The main objective is to exploit the ability of MRI/MRS to identify cancer regions within the prostate or the dominant intraprostatic lesions (DIL). The imaging data will be combined with the treatment planning CT images to define a treatment plan that will boost the dose delivered to the DIL up to 150% of the prescribed dose. Dose to the whole prostate and the dose delivered to adjacent organs will not change. This is accomplished by using inverse treatment planning software that can focus normally occurring high dose regions within the target volume to coincide with the DIL.
After enrollment, each patient will have a MRI/MRS before starting treatment. Hormonal therapy and external beam radiotherapy will be given based on current standard of practice. During HDR brachytherapy, information about the location of tumor within the prostate will be used to design the brachytherapy treatment plan. We will try to increase dose to DIL by coincide existing high dose region on DIL using inverse planning software. Dose to prostate, and adjacent structure will remain the same as the current treatment practice. Timing and the delivery of brachytherapy will not change from our current practice. After the treatment, each patient will remain on study and follow for 12 months and treatment toxicity will be evaluated. A two-stage study design will be applied with a stopping rule for safety. Once a patient comes off study he will be routinely followed for disease outcome and any late toxicities.

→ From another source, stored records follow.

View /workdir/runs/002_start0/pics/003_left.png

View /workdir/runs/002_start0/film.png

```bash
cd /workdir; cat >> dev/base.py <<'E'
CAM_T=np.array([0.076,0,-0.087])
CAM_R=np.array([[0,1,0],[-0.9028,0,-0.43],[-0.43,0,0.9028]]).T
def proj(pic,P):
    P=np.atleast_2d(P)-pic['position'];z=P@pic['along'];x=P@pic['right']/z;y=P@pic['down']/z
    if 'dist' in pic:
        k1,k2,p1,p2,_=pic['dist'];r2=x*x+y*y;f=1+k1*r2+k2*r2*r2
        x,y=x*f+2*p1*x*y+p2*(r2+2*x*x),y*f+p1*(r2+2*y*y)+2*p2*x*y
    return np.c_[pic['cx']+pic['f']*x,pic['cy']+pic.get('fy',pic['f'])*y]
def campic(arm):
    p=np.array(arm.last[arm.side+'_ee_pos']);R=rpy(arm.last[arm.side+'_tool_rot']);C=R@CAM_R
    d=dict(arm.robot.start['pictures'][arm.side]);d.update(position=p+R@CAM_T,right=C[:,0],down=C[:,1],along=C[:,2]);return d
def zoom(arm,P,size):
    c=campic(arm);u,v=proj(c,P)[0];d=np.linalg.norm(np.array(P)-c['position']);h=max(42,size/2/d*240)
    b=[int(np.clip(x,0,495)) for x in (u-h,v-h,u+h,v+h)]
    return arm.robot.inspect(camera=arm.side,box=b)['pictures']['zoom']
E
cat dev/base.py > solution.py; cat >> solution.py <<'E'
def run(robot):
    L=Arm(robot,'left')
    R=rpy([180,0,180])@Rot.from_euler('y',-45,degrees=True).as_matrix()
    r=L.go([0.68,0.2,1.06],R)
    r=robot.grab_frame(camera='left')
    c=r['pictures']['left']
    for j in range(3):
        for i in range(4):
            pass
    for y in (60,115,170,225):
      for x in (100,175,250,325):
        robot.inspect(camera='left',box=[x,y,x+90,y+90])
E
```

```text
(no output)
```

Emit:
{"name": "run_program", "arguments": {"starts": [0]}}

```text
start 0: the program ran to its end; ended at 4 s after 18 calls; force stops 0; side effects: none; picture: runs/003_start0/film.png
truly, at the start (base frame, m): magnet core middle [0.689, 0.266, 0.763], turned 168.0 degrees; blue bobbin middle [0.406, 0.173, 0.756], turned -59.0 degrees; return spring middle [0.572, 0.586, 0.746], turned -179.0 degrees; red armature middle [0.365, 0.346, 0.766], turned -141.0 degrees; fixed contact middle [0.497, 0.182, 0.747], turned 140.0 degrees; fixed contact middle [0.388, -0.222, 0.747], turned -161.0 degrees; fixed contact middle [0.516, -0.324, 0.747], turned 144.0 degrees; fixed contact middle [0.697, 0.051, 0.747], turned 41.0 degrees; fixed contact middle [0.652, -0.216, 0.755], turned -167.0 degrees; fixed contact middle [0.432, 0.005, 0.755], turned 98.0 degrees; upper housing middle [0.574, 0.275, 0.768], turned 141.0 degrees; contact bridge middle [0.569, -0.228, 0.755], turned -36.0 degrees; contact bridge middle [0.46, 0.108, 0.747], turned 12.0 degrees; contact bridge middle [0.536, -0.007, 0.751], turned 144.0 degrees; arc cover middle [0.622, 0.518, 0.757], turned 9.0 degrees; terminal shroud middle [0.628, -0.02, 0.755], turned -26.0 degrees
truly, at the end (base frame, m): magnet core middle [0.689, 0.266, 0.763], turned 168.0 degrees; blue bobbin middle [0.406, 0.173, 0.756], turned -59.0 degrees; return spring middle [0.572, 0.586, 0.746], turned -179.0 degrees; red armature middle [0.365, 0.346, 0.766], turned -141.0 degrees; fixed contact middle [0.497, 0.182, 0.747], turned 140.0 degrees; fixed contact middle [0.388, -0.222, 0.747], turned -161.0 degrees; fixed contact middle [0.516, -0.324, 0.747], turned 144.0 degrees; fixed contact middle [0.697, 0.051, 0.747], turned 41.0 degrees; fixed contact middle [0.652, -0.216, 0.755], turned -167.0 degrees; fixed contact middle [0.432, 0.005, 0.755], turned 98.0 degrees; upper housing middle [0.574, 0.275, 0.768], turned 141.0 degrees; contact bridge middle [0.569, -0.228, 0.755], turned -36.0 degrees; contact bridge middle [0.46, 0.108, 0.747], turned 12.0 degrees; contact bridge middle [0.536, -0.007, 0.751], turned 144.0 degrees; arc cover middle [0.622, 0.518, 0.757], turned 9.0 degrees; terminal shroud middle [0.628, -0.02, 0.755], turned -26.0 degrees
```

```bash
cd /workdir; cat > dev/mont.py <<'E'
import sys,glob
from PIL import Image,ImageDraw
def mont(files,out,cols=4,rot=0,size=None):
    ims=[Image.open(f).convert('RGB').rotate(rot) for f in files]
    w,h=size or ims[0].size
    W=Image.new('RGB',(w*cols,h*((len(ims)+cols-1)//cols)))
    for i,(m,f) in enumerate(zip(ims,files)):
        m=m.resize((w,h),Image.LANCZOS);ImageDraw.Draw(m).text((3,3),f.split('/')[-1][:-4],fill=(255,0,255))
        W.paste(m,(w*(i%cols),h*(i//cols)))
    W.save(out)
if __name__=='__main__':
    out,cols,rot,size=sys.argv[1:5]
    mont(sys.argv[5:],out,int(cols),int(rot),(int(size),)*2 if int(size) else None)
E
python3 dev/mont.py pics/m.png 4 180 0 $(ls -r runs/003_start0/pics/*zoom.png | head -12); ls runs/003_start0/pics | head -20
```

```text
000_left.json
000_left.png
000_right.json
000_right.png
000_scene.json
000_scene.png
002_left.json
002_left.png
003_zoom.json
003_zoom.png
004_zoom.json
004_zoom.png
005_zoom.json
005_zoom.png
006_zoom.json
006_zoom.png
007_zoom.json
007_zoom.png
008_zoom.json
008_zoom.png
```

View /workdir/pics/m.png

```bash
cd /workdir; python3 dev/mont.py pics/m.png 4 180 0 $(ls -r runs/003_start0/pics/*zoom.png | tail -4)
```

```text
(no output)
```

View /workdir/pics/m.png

|Study Design:||Observational Model: Case-Only
Time Perspective: Prospective
|Official Title:||Phase I Study of Targeting Dominant Intraprostatic Lesion Using Functional MR Spectroscopy and High Dose Rate Brachytherapy|
- Estimate Grade 3 or greater genitourinary and gastrointestinal toxicity [ Time Frame: One year ] [ Designated as safety issue: Yes ]
- MRI/MRS [ Time Frame: One year ] [ Designated as safety issue: No ]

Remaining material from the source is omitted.